На нем был темно-синий парчовый халат. Темно-каштановые с бронзовым отливом волосы, как и раньше, были аккуратно заплетены в косичку, голова задумчиво склонилась. Убранство стола – белоснежная скатерть, сверкавшие в лучах солнца хрусталь и серебро, ваза с поздними розами – все говорило об утонченном вкусе Кантэна.
Жермена задумчиво смотрела на молодого человека, и на глазах у нее выступили слезы. Наконец Кантэн пошевелился.
– Какого черта вы не закрываете дверь? – он оглянулся, увидел Жермену и вскочил на ноги.
Несколько мгновений он не сводил с нее глаз, на его побледневшем лице застыл испуг. Затем, словно придя в себя, он поклонился.
– Вы оказываете мне честь… маркиза.
Настала ее очередь испугаться. Шурша платьем, она подошла к молодому человеку.
– Но, Кантэн! Что это значит?
– Вам не следовало приходить сюда, – мягко ответил он.

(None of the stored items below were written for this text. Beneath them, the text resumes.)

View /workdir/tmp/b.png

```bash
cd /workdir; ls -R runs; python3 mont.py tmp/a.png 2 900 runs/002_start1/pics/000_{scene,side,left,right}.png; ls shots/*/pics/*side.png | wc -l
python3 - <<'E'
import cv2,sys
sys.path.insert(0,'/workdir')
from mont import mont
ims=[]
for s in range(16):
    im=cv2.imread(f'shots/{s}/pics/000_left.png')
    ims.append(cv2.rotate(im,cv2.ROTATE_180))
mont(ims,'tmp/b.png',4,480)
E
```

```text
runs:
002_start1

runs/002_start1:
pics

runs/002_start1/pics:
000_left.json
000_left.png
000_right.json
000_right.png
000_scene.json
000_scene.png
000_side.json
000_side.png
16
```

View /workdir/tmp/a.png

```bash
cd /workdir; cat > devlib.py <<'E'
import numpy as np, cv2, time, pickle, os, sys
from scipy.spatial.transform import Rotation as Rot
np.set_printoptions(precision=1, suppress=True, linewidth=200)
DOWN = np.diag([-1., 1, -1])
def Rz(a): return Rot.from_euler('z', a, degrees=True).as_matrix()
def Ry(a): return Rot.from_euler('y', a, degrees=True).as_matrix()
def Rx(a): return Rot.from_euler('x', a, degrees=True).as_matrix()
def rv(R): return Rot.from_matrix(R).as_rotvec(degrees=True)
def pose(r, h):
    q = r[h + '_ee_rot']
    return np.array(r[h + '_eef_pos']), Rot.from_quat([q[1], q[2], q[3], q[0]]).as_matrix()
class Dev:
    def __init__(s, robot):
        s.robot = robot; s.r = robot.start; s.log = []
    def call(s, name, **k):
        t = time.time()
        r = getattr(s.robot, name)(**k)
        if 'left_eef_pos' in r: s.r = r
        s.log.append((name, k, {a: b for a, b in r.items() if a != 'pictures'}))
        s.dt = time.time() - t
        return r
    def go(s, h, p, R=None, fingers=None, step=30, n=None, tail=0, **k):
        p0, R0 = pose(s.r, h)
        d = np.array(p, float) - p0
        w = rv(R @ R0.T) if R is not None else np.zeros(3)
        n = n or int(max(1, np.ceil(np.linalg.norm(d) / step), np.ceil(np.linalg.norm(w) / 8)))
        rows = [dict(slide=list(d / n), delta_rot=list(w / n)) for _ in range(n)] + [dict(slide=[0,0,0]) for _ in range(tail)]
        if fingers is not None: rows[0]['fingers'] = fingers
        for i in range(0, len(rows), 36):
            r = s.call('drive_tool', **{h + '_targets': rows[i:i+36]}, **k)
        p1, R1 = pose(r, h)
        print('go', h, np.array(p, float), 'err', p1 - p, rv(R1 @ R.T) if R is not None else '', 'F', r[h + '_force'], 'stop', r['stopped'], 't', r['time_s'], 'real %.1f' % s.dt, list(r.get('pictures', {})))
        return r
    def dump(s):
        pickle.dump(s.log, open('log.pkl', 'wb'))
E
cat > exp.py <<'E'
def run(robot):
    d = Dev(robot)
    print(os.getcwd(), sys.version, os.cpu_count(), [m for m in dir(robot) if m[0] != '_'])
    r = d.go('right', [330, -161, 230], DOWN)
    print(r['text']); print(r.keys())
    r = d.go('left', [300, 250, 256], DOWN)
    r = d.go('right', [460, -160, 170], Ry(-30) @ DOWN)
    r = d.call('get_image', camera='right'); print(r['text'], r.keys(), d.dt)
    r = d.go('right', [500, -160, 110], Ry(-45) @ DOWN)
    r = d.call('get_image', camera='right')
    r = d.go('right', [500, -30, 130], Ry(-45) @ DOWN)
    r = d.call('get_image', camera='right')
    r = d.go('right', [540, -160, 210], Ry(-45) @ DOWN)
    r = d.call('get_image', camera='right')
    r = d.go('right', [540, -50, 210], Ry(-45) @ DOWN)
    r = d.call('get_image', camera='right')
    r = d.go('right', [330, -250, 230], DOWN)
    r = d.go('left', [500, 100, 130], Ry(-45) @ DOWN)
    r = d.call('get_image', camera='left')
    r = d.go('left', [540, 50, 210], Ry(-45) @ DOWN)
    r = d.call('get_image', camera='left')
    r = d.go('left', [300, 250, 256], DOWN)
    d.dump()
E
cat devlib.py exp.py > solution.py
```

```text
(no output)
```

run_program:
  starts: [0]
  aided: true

– Не следовало? Лучше позвольте спросить, почему вы сами не пришли ко мне? Мне сказали, что вот уже две недели как вы вернулись.
– Я… я не знал, где вас найти.
– А вы искали меня?
– Я полагал, что это ни к чему.
Жермена нахмурилась.
– Из-за госпожи де Шеньер? – спросила она, но не стала ждать ответа. – Вам известно, какой нынче месяц и год? Я совершеннолетняя, Кантэн, и могу распоряжаться собой.
– Примите мои поздравления, маркиза, – церемонно проговорил Кантэн.
– Маркиза?
– Маркиза де Шавере.
Она улыбнулась, стараясь скрыть боль и замешательство.
– Вы опережаете события, Кантэн. Вы еще не сделали меня маркизой.
– И никогда не сделаю, поскольку это не в моей власти. Вы уже маркиза де Шавере и титул принадлежит вам по праву.
– Я… я не понимаю, – ее взгляд просил его объясниться, что он и сделал.